Science and Exponential Growth

This Interesting Thought came when I was thinking about the research I did this past summer. I was working on the problem of automatically finding sentence boundaries in a string of text. The big issue was that in a string of hundreds of sentences, there are on the order of 2^100 ways to place the sentence boundaries — only one of which is correct!! In other words, placing boundaries exhibits exponential complexity.

Our solution to this problem was to take high-probability boundaries as given. Such placements might be incorrect, but usually they aren’t and we were willing to sacrifice this little bit of precision.
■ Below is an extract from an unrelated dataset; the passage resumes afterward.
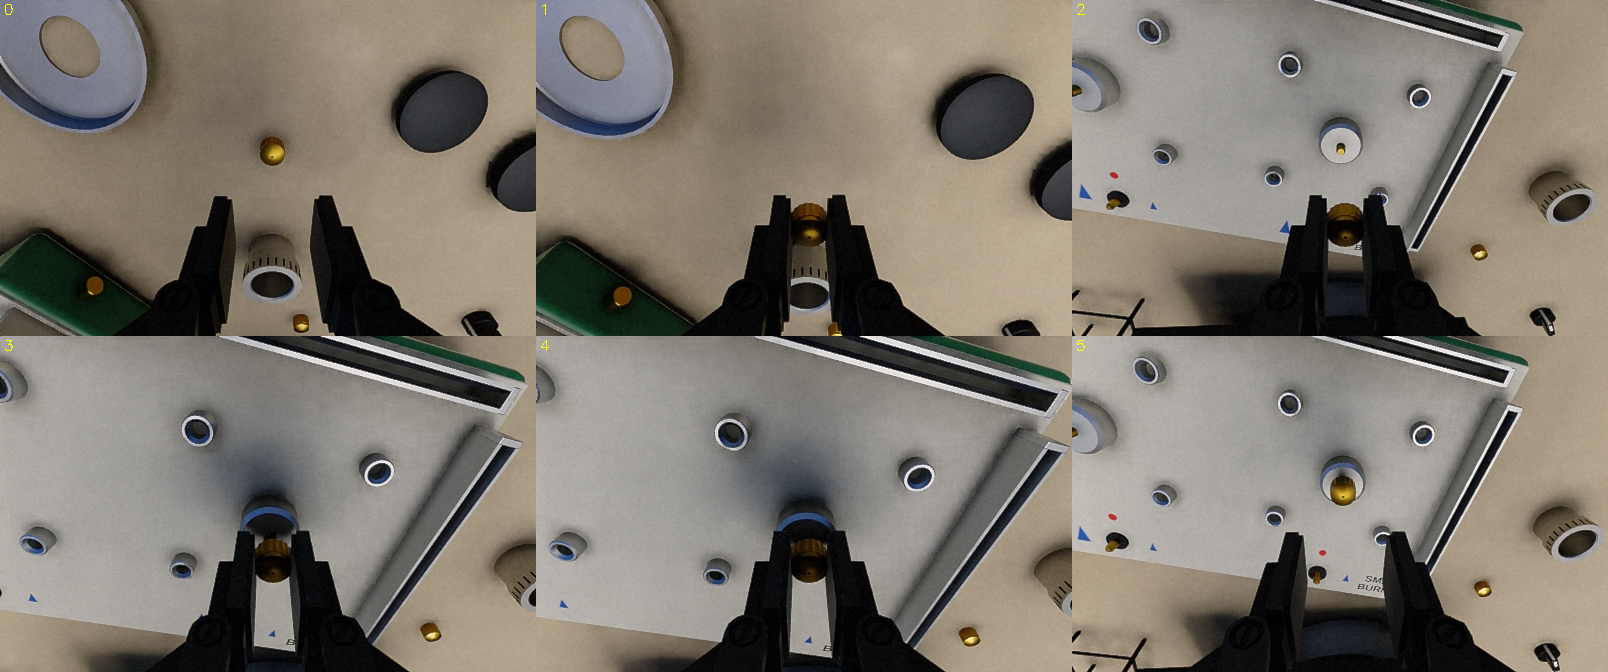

Because then, we only had to consider multiple possibilities for the boundaries in-between these high-probability boundaries. In mathematical terms, if we split the text into 10 high-probability segments of approximately 10 sentences each, the number of possibilities is only 10 times 2^10: about 10,000 possibilities, easy for a computer to consider. This is FAR, FAR smaller than the original 2^100, which is so big it is essentially impossible to comprehend. 2^100 is approximately the number of words that would be produced if every human being who EVER lived produced an entirely new academic research library every SECOND of their life.

But the point is, it occurred to me that all of science might be framed as a process of isolating a few variables from the vast network of interconnected variables that form the world. It is impossible to analyze more than a few variables at a time because if you assume that most variables affect most others, the number of “effects” (links between variables) exhibits exponential growth (combinations).

From this viewpoint you could say that if you want to make progress in science, you need to find a way to break down the problem you are solving into component parts with few enough interactions. If such small, useful units are found, you can then use them to build back up to the full size of the problem — where building back up has nice linear growth. This makes it possible to actually make progress. You just can’t get anywhere with 2^100 possibilities. Start writing those research libraries…

Inequality

Rick Spalding (a man of wisdom) said that what made the biggest impression on him during the winter study trip to Nicaragua was that the people doing the hardest, most physically demanding (and demeaning) work were getting paid the least.

On the surface, this seems surely wrong. But ultimately whether this is moral seems to come down to the morality of a market economy in general. I think that the basics of such an economy make a lot of sense, but that additional measures are needed to protect the poor. There is some sense of “fairness” which makes it seem like hard physical labor should be rewarded more than skilled mental labor, but if you are doing hard physical labor that no one needs, than why should you be paid at all to do it? This is how the market allocates money “efficiently”.

So the real issue is not the market but that in Nicaragua there are a whole host of other problems, such as illegal maneuvers made possible because of extreme wealth disparities and poverty in general. Not the market but the fact that workers’ rights are not protected.

It’s ironic that the hardest workers are being paid the smallest sums, but what’s not “fair” is that they do not realistically have the option to change their work or improve their working conditions. A free and fair society is one where these opportunities do exist.

Zen and the Art of Motorcycle Maintenance

My mind has been swirling lately with interesting thoughts related to the book Zen and the Art of Motorcycle Maintenance. So as not to be overwhelmed I will try to post them as separate Interesting Thoughts at different Interesting Times.